Best of all was the sheer variety of cars. Sure, the usual Jaguar E-Types and Healeys were there, but the audience was of a mind to admire rarer stuff: fit-looking Minxs and Austin Maxis, a superb 1960 Panhard saloon, a couple of two-stroke Saabs, a sky-blue 1970 Tatra saloon (complete with rear-mounted air-cooled V8 engine), and a crazy, turbocharged A-series Mini with so much plumbing crammed in its engine bay that the bonnet wouldn’t fit and the reg number had to be printed on a huge oil cooler slung between the headlights.
My own entry was the last-ever iteration of the Ford Capri 2.8i, officially known as the 280 but unofficially as the Capri Brooklands. It came complete with lovely leather Recaro buckets, British Racing Green paint and tasteful coachlining. A loaner from Ford’s Dagenham-based Heritage Collection, this machine narrowly beat the 30-year cut-off with a 1986 manufacturing date and was soon joined in the line-up by elegant earlier models.
For various reasons I finished up doing around 250 miles in this 32-year-old car, which started off by seeming excessively crude, what with the stiction in its clutch cable and its distinctly poor brakes, entirely lacking the initial bite we’ve become used to in modern Ford systems.
Yet as the miles mounted, I came to like and then positively to love the old thing.

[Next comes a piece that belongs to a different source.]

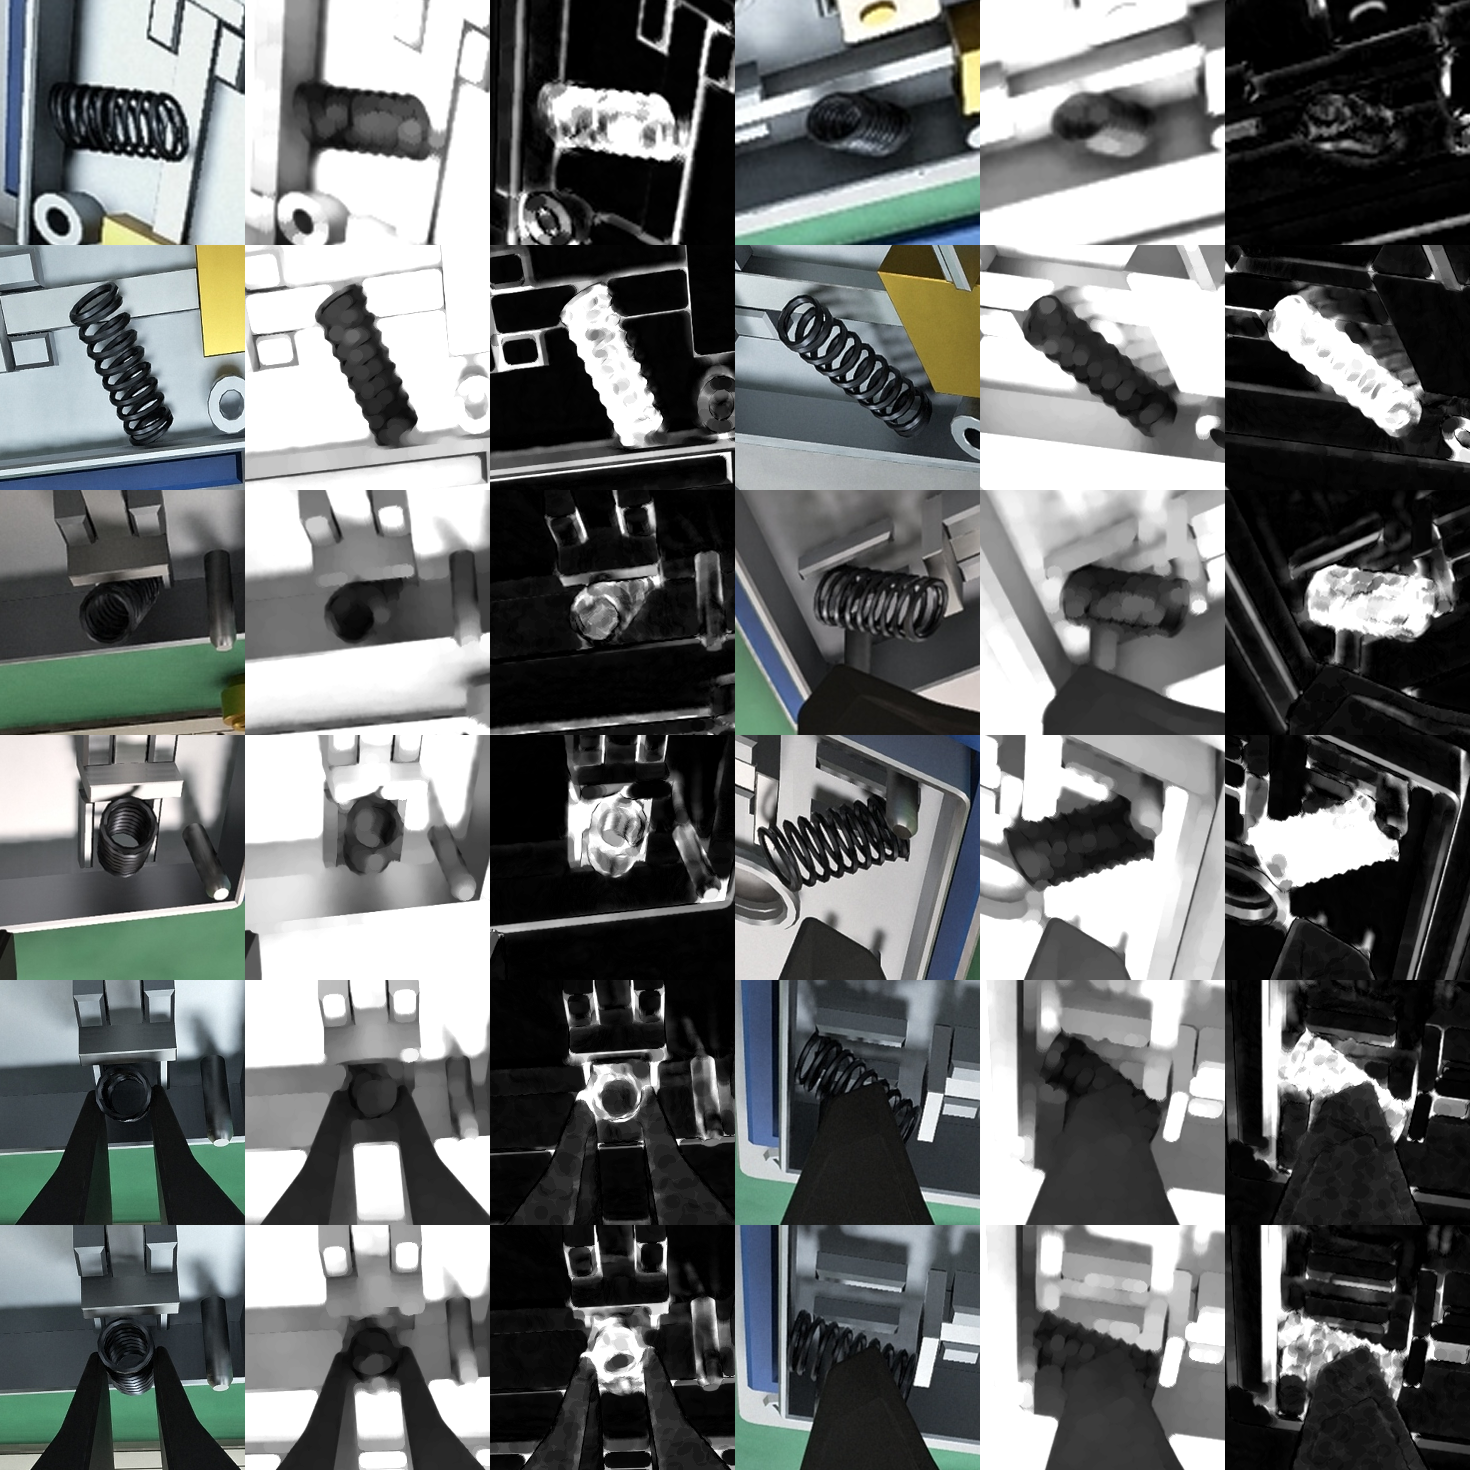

By modern standards it’s low, compact and perfectly sized, with near-perfect seats and a driving position that proved its comfort over several hours. (Importantly, these things pleased the Steering Committee as much as me). The steering’s weight, accuracy and gearing seemed just right for such a car, the engine had proper old-time poke and a period exhaust note to go with it, the gearchange was smooth and the overall gearing gave the car properly long legs, which meant it covered the ground as well as a many a modern.
When I arrived home, having taken the Capri back to its Ford corral, I spent half an hour hunting the web for Capri prices. My immaculate 30,000-miler would surely cost £25-30k today, but good 2.8i V6s are around at half that, which seemed cheap. It’s days like these that sell you on the idea of owning a capable, practical classic…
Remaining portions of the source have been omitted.